Sé que esperará pacientemente hasta el final para conocer aquello que sí ha cambiado y
que yo, aparentemente, pongo en segundo plano, así que no trataré de ocultar que, en
medio de todo lo que parece inmóvil, yo misma soy otra, una muy distinta. Pero, aún
aceptando eso, es verdad que muchas cosas siguen igual: como ve, otra vez escribo
desde Medellín y otra vez tendré que decirle que no iré a Suiza el próximo año. Me cito:
“Mis deseos de ir a Suiza siguen en pie. No será el próximo año, no, ya sabe lo mucho
que me cuesta moverme”. No he dejado de anhelar su rebeldía, su arrojo, pero esta vez
los motivos del no-viaje son otros: ha sido difícil para mí, Helena, moverme de aquí
porque hay unas condiciones prácticas que me impiden hacer mi santa voluntad, que me
sobrepasan, y que, por otro lado, me hacen sentir más cerca de usted, aunque en nada
se parezcan nuestras biografías.
He estado leyendo a una mujer que conoció bien: Victoria Ocampo, esa argentina
interesantísima. Como recordará, la primera serie de sus Testimonios se inaugura con
una carta magistral a su también amiga literaria Virginia Woolf. Leerla me antojó de
escribirle, Helena, no solo porque se trate precisamente de una comunicación epistolar,
sino porque quiero comentarle una idea de Ocampo que entra en relación con esas
condiciones prácticas de las que le hablo.

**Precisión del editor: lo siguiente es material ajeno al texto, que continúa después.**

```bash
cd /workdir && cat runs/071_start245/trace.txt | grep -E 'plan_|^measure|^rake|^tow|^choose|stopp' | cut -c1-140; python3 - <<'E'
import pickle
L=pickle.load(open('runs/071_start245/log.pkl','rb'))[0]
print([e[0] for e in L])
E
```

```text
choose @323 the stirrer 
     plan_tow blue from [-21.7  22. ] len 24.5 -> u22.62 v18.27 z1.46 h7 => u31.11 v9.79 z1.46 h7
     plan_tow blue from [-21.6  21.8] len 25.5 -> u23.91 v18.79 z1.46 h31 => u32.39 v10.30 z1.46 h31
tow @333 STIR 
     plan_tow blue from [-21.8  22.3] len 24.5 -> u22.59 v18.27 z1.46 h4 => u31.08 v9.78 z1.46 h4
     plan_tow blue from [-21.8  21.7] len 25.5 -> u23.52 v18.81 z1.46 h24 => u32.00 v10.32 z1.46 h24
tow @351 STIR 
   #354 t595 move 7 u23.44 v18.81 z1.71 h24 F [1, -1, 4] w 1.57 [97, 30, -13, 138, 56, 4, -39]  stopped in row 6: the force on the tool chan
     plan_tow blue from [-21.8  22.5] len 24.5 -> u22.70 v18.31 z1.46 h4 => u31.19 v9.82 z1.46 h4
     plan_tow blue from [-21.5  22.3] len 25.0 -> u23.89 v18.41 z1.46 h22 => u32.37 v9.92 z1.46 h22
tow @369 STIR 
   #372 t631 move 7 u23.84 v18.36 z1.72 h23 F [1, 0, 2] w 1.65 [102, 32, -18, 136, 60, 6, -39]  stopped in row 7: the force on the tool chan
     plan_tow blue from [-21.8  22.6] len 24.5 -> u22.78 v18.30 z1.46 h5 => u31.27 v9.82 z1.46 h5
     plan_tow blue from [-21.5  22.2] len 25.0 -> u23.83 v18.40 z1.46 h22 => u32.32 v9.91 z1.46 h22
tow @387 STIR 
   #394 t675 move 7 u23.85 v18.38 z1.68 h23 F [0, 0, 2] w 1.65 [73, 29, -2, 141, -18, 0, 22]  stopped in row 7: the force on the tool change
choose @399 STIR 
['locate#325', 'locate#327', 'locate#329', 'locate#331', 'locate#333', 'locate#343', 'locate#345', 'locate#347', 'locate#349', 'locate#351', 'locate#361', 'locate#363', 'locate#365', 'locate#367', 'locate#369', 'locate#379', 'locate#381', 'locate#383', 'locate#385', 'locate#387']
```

No solo soy una mujer, Helena, también soy joven. No solo soy una mujer joven, Helena,
soy colombiana. No solo soy una mujer joven colombiana, Helena, también he nacido
pobre. ¿Entiende a qué me refiero cuando hablo de condiciones prácticas?
Imagino su sonrisa: ¿cómo es que una carta de Ocampo a Woolf me hizo pensar en algo
que tiene que ver con esta última condición? Ambas sabemos que ellas escribieron desde
un entorno protegido y que sus luchas por la reivindicación de la mujer como sujeto de
escritura usando sus palabras, Helena las batallaron desde esa posición. Pero es que
hay una idea hermosa y potente ¡muy potente! que no solo me ilusiona con la
comprensión de mi condición sino que me da esperanzas. Es poco probable que Ocampo
se haya sentido limitada por razones prácticas como las mías, pero sí por intentar abrirse
camino en el mundo de las letras en una época y sociedad hostiles para este tipo de
intereses si provenían de una mente femenina.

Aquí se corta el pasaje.